O Homem vitruviano. Fonte: The Worlds of Leonardo da Vinci. |
Descontentamento
O sucesso não constitui um fim em si mesmo. No
entanto, para a sociedade e para homens completamente limitados pelos
horizontes sociais, o cumprimento eficiente das responsabilidades de um cargo
(ou ministério) por seu detentor geralmente pode ser considerado como uma
conclusão satisfatória de um ciclo de experiência individual. Sob a ótica
coletivista, o indivíduo, tendo atingido a posição em que possa melhor servir a
comunidade, passa a estar, daí por diante, completamente identificado com essa
posição. Absorvido em seu trabalho e por seu trabalho, a pessoa plenamente
socializada não deve ter outra preocupação além de levar a sociedade, mediante
sua tarefa cotidiana, a uma condição de plenitude e felicidade cada vez
maiores. Ela se transforma literalmente numa “célula” de um organismo mais
vasto, e perde-se como indivíduo característico. Como unidade produtiva
perfeitamente eficaz – uma unidade de trabalho – ela encontra sua própria
realização na felicidade comunal de sua sociedade.

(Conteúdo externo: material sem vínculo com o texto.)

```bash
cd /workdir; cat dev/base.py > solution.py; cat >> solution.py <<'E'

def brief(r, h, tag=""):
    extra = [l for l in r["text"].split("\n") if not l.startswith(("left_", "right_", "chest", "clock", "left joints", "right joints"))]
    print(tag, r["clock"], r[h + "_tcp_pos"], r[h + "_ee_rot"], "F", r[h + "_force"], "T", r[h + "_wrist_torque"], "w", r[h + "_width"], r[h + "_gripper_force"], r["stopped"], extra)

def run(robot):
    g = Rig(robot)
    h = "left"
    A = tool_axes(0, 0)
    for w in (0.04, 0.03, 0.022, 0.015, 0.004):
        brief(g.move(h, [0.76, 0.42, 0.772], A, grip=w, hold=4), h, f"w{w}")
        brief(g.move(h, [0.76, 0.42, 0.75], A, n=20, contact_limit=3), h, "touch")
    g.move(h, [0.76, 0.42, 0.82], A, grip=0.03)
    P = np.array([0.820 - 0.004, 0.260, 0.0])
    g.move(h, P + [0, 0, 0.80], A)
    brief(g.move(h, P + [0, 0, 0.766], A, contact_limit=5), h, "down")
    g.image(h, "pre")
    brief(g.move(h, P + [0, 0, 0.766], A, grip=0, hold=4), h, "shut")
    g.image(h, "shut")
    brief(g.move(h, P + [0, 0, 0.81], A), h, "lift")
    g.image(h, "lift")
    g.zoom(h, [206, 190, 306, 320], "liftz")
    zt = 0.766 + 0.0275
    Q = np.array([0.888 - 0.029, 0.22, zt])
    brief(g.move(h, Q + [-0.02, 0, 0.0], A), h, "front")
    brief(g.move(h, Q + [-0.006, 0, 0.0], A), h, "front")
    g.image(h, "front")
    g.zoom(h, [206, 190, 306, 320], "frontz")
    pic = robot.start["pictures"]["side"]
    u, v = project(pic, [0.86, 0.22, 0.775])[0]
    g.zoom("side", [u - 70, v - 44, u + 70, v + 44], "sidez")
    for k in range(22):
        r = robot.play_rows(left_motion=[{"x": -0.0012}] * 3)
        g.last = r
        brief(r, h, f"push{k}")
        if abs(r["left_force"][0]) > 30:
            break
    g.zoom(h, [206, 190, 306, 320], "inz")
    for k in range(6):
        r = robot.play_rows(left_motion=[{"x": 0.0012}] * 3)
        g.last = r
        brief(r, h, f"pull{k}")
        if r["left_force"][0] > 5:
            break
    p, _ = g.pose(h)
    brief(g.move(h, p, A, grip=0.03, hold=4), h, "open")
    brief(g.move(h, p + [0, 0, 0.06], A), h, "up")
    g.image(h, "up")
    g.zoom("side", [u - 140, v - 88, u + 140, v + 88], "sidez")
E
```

Nesse paraíso coletivista o valor do eu individual
dissolve-se na vasta maré da evolução humana. Um pólo da existência humana teve
sua atividade reduzida ao mínimo; da mesma forma que o outro pólo – o homem
como ser coletivo – é quase de todo repudiado ou esquecido no paraíso
individualista. Os dois extremos levam ao automatismo e à petrificação dos
valores; e, a longo prazo, à rebelião.
Progresso criativo para a humanidade e para cada
homem significa a constante expansão de valores; não a expansão de mecanismos
sociais nem a de egos individuais. Valores e significados precisam crescer em
amplitude, extensão, profundidade e altura. Devem crescer eternamente em termos
de abrangência, a fim de que a vida repita muitas vezes seu triunfo sobre a
morte e para que o espírito se renove ciclicamente através de integrações de
ser cada vez mais vastas. O crescimento de valor e significado requer a
transformação gradativa de todas as formas que sustentaram o sentido de valor e
a busca de significado focalizados dentro dos limites de modelos estabelecidos
de pensamento, sentimento e comportamento.
Quem é que despreza a bem-aventurança social ou o
conforto individual, e inicia febrilmente a busca de algo situado mais além,
que importa em dor, angústia e revolução?
É o indivíduo em quem surgiram novas forças e uma
nova visão, que as formas coletivas e as tradições sociais não poderiam conter;
e, não as podendo conter, se reprimiram ou isolaram contra elas. É o indivíduo
cuja receptividade para o incessante fluxo criativo da vida lhe tornou
impossível isolar-se contra seja o que for que está vivendo e palpitando e
dar-se por satisfeito com os conteúdos reconhecidos e coletivamente autorizados
de uma personalidade social respeitável. É o indivíduo que prefere antes estar
eternamente vazio e à procura, do que amarrar-se a receitas rígidas de
plenitude e de contentamento.
Devem surgir no zênite de uma era indivíduos que
recusem ser tolhidos pelos limites sociais de um sucesso padronizado e
satisfeito com os conteúdos do tipo humano gerado por sua sociedade e cultura.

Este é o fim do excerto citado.